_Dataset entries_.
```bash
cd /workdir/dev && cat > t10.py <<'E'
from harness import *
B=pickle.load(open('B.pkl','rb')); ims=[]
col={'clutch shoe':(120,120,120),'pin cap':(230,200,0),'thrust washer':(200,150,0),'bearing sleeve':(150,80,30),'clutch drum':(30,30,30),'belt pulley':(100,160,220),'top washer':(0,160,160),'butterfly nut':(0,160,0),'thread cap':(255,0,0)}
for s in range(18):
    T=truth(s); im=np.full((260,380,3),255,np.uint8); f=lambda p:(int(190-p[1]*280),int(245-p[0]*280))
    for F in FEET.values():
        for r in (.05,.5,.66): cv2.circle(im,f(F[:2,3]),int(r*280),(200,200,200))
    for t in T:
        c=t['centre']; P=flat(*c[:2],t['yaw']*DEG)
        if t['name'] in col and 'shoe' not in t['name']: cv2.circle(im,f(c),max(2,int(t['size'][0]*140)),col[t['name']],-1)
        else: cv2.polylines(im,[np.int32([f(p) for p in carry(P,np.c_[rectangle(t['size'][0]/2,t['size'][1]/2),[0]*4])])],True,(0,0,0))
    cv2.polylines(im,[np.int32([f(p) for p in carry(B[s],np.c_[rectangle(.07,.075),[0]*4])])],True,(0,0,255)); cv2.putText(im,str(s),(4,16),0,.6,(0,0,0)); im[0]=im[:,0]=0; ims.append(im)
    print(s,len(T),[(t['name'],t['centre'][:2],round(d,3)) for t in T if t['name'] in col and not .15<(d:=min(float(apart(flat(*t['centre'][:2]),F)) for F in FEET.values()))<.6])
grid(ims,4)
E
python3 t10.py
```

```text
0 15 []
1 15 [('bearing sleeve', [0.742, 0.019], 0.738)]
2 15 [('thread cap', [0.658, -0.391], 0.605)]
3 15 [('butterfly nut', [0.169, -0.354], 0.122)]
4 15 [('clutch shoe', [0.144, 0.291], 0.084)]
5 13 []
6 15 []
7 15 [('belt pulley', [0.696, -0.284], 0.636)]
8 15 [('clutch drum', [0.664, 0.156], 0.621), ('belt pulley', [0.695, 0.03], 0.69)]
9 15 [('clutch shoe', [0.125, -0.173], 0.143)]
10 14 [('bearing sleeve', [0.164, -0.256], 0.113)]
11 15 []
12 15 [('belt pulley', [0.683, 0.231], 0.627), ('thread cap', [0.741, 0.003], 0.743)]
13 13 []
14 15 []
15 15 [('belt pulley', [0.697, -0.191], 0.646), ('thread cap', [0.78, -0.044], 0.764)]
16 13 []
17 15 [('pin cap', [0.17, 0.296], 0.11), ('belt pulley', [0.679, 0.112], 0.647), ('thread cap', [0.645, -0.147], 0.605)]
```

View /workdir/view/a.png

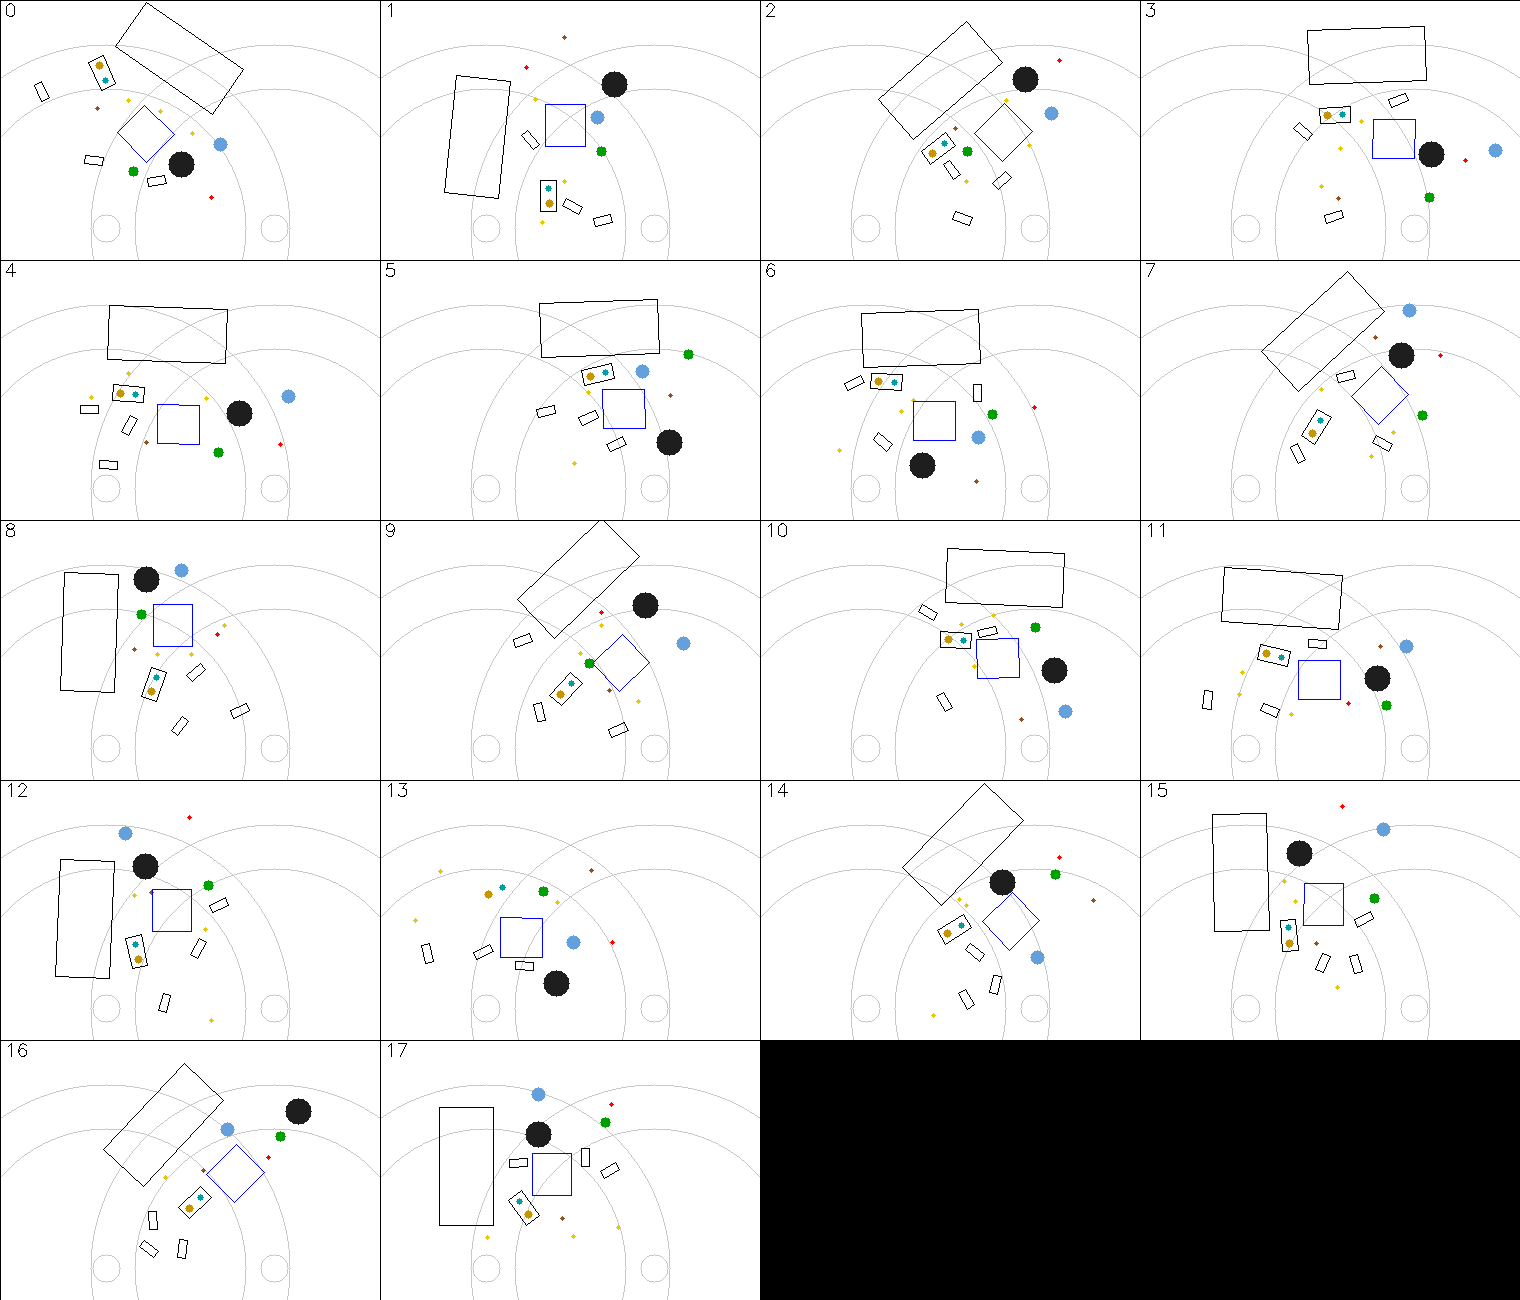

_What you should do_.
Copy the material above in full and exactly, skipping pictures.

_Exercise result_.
```bash
cd /workdir/dev && cat > t10.py <<'E'
from harness import *
B=pickle.load(open('B.pkl','rb')); ims=[]
col={'clutch shoe':(120,120,120),'pin cap':(230,200,0),'thrust washer':(200,150,0),'bearing sleeve':(150,80,30),'clutch drum':(30,30,30),'belt pulley':(100,160,220),'top washer':(0,160,160),'butterfly nut':(0,160,0),'thread cap':(255,0,0)}
for s in range(18):
    T=truth(s); im=np.full((260,380,3),255,np.uint8); f=lambda p:(int(190-p[1]*280),int(245-p[0]*280))
    for F in FEET.values():
        for r in (.05,.5,.66): cv2.circle(im,f(F[:2,3]),int(r*280),(200,200,200))
    for t in T:
        c=t['centre']; P=flat(*c[:2],t['yaw']*DEG)
        if t['name'] in col and 'shoe' not in t['name']: cv2.circle(im,f(c),max(2,int(t['size'][0]*140)),col[t['name']],-1)
        else: cv2.polylines(im,[np.int32([f(p) for p in carry(P,np.c_[rectangle(t['size'][0]/2,t['size'][1]/2),[0]*4])])],True,(0,0,0))
    cv2.polylines(im,[np.int32([f(p) for p in carry(B[s],np.c_[rectangle(.07,.075),[0]*4])])],True,(0,0,255)); cv2.putText(im,str(s),(4,16),0,.6,(0,0,0)); im[0]=im[:,0]=0; ims.append(im)
    print(s,len(T),[(t['name'],t['centre'][:2],round(d,3)) for t in T if t['name'] in col and not .15<(d:=min(float(apart(flat(*t['centre'][:2]),F)) for F in FEET.values()))<.6])
grid(ims,4)
E
python3 t10.py
```

```text
0 15 []
1 15 [('bearing sleeve', [0.742, 0.019], 0.738)]
2 15 [('thread cap', [0.658, -0.391], 0.605)]
3 15 [('butterfly nut', [0.169, -0.354], 0.122)]
4 15 [('clutch shoe', [0.144, 0.291], 0.084)]
5 13 []
6 15 []
7 15 [('belt pulley', [0.696, -0.284], 0.636)]
8 15 [('clutch drum', [0.664, 0.156], 0.621), ('belt pulley', [0.695, 0.03], 0.69)]
9 15 [('clutch shoe', [0.125, -0.173], 0.143)]
10 14 [('bearing sleeve', [0.164, -0.256], 0.113)]
11 15 []
12 15 [('belt pulley', [0.683, 0.231], 0.627), ('thread cap', [0.741, 0.003], 0.743)]
13 13 []
14 15 []
15 15 [('belt pulley', [0.697, -0.191], 0.646), ('thread cap', [0.78, -0.044], 0.764)]
16 13 []
17 15 [('pin cap', [0.17, 0.296], 0.11), ('belt pulley', [0.679, 0.112], 0.647), ('thread cap', [0.645, -0.147], 0.605)]
```

View /workdir/view/a.png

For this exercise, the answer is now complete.